Unsere Leistungen zur Darmkrebsvorsorge im Überblick

  • 50 bis 54 Jahre: jährlicher Test auf verstecktes Blut im Stuhl (Okkultbluttest)
  • ab 55 Jahre: entweder ein Okkultbluttest alle zwei Jahre oder zwei Darmspiegelungen im Abstand von mindestens zehn Jahren (die zweite Darmspiegelung also frühestens mit 65)

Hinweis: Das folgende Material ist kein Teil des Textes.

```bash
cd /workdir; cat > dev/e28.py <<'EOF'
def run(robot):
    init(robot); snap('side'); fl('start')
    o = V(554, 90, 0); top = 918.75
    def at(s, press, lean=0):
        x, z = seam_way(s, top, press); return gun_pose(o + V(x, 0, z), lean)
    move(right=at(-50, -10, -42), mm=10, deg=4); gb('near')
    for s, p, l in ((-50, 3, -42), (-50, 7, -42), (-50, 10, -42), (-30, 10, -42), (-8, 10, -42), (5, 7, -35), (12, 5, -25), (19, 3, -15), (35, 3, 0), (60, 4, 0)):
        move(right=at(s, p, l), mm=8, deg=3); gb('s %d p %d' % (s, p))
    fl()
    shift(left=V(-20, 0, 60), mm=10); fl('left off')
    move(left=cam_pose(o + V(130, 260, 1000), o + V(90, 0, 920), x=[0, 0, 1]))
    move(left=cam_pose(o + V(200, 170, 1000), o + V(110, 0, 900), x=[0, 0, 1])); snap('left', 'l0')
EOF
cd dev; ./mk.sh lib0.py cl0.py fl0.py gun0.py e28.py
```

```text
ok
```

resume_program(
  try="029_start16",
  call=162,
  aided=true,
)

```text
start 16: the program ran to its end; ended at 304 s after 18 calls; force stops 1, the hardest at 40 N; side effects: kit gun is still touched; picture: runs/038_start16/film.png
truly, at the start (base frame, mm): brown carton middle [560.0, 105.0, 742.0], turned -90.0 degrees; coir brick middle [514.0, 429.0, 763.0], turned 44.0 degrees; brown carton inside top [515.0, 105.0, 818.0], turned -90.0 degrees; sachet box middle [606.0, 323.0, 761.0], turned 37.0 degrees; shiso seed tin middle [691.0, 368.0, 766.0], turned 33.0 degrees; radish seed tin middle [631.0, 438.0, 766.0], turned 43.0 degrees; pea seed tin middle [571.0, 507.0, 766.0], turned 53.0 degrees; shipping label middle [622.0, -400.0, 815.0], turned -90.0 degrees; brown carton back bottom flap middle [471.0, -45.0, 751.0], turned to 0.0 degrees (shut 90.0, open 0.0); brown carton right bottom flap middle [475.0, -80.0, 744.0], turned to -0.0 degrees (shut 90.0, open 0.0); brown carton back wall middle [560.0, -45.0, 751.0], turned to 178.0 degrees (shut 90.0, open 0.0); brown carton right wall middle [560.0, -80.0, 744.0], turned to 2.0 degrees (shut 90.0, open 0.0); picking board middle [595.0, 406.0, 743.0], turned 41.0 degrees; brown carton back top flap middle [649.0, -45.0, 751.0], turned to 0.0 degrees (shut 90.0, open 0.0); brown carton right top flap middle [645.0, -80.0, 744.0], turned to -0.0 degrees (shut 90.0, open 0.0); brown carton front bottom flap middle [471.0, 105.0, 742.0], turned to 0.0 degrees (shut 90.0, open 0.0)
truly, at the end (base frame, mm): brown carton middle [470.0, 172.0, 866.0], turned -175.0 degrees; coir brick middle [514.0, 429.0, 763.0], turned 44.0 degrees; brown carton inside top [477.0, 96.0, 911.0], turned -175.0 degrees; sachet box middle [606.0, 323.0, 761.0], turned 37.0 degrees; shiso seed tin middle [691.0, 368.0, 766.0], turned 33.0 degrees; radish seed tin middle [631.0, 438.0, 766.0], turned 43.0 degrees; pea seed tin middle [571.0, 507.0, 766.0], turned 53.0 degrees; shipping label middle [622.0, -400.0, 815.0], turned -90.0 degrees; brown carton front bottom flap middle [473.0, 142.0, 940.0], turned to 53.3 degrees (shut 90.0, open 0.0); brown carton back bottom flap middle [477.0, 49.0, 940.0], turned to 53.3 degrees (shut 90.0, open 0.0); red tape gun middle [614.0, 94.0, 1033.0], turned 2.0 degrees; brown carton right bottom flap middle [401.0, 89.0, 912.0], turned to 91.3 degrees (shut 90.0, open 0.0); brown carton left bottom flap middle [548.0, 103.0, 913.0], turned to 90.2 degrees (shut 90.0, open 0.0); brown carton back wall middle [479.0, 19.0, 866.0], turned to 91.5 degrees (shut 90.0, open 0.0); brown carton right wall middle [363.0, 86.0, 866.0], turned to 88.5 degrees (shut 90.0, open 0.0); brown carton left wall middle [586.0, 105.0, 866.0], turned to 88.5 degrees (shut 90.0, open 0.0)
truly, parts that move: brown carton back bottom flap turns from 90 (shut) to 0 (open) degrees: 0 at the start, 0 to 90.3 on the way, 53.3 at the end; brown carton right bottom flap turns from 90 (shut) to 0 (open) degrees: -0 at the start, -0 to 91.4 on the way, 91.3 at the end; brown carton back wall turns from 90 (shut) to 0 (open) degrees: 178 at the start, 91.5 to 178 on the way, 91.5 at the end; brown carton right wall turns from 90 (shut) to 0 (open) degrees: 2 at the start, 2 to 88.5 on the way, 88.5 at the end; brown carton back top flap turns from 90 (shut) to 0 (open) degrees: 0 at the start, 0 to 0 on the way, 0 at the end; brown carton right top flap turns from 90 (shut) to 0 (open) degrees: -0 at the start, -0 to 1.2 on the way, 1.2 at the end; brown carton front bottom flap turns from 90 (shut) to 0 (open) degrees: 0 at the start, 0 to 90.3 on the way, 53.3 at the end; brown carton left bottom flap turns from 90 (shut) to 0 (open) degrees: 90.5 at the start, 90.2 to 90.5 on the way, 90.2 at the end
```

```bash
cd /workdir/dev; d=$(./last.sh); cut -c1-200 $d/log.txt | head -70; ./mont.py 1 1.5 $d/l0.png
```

In folgenden Fällen übernimmt die gesetzliche Krankenkasse die Kosten für die Darmspiegelung und den Okkultbluttest unabhängig vom Alter:

  • bei einem positiven Ergebnis des Okkultbluttests
  • bei ärztlichem Verdacht auf Darmkrebs
  • bei Darmkrebsrisikofaktoren wie familiärer Vorbelastung, chronischer Darmentzündung (Colitis ulcerosa oder Morbus Crohn) oder Diabetes mellitus Typ 2

Wie funktioniert der Okkultbluttest?

Ziel des Okkultbluttests, auch Stuhlbluttest genannt, ist die Früherkennung von Darmkrebs und seinen potenziellen Vorstufen, den Darmpolypen. Darmtumore und -polypen besitzen zahlreiche feine und leicht verletzliche Blutgefäße, aus denen Blut in den Stuhl sickern kann. Die Blutmengen sind jedoch meist so gering, dass sie mit bloßem Auge nicht erkannt werden können. Dieses versteckte (okkulte) Blut im Stuhl kann mit Hilfe eines Okkultbluttests nachgewiesen werden.

Den Test auf verstecktes Blut im Stuhl führen Sie zu Hause durch. Dafür erhalten Sie von Ihrem Hausarzt, Internisten, Gynäkologen bzw. Urologen drei Testbriefchen, auf dessen Felder Sie an drei aufeinander folgenden Tagen jeweils eine kleine Stuhlprobe mit dem beiliegenden Spatel auftragen. Die verschlossenen Testbriefchen geben Sie im Anschluss Ihrem Arzt, der diese zur Auswertung an ein Labor weiterreicht.

Ein positives Testergebnis bedeutet, dass Blut im Stuhl gefunden wurde. In diesem Fall ist eine Darmspiegelung unumgänglich, um die Blutungsursache abzuklären. Blut im Stuhl kann verschiedene Ursachen haben und heißt nicht zwangsläufig, dass Sie an Darmkrebs erkrankt sind.

Ein negatives Testergebnis sagt lediglich aus, dass kein Blut im Stuhl gefunden wurde. Aber Achtung: Nicht jeder Tumor oder Polyp blutet! Also bedeutet ein negativer Test nicht zwangsläufig, dass kein Darmkrebs vorliegt. Auch wenn der Stuhlbluttest zu den wichtigsten Früherkennungs­untersuchungen bei Darmkrebs zählt, kann er die Darmspiegelung nicht ersetzen.

Was passiert bei der Darmspiegelung?

Die Koloskopie ist die wichtigste und aussagekräftigste Untersuchung zur Früherkennung und Diagnose von Darmkrebs und dessen Vorstufen. Mit dieser schonenden Untersuchungsmethode lassen sich selbst kleine Tumore und Darmpolypen mit sehr hoher Sicherheit aufspüren.

Durchgeführt wird die Darmspiegelung von einem Facharzt für Magen-Darm-Krankheiten, meist ein Gastroenterologe – in der Regel ambulant. Der Arzt betrachtet mit einem dünnen biegsamen Schlauch, dem Endoskop, das Innere des Darms und untersucht die Darmschleimhaut nach Auffälligkeiten. Über das Endoskop können Spezialinstrumente in den Darm eingeführt werden. Außerdem befinden sich an seiner Spitze eine Lichtquelle sowie eine Minikamera.

Mit Hilfe der Spezialinstrumente kann der Arzt Gewebeproben entnehmen und Wucherungen der Darmschleimhaut, so genannte Darmpolypen, schmerzlos abtragen. Die Gewebeproben und die abgetragenen Polypen werden zur feingeweblichen Untersuchung eingesendet.

Während die Lichtquelle das Darminnere beleuchtet, wird sie von der Kamera in digitaler Qualität aufgenommen. Die Bilder werden dem Arzt auf einem Farbmonitor angezeigt und können gespeichert werden.

In der Regel dauert die Darmspiegelung zwischen 15 und 20 Minuten und ist nicht schmerzhaft. Viele Ärzte geben auf Wunsch ein Beruhigungsmittel, das Sie in einen leichten Dämmerschlaf versetzt. Nach der Untersuchung können Sie normalerweise sofort wieder essen und trinken und Ihren normalen Tagesablauf aufnehmen. Jedoch ist es laut Gesetz verboten, 24 Stunden nach der Untersuchung aktiv am Straßenverkehr teilzunehmen, wenn ein Beruhigungsmittel verabreicht wurde.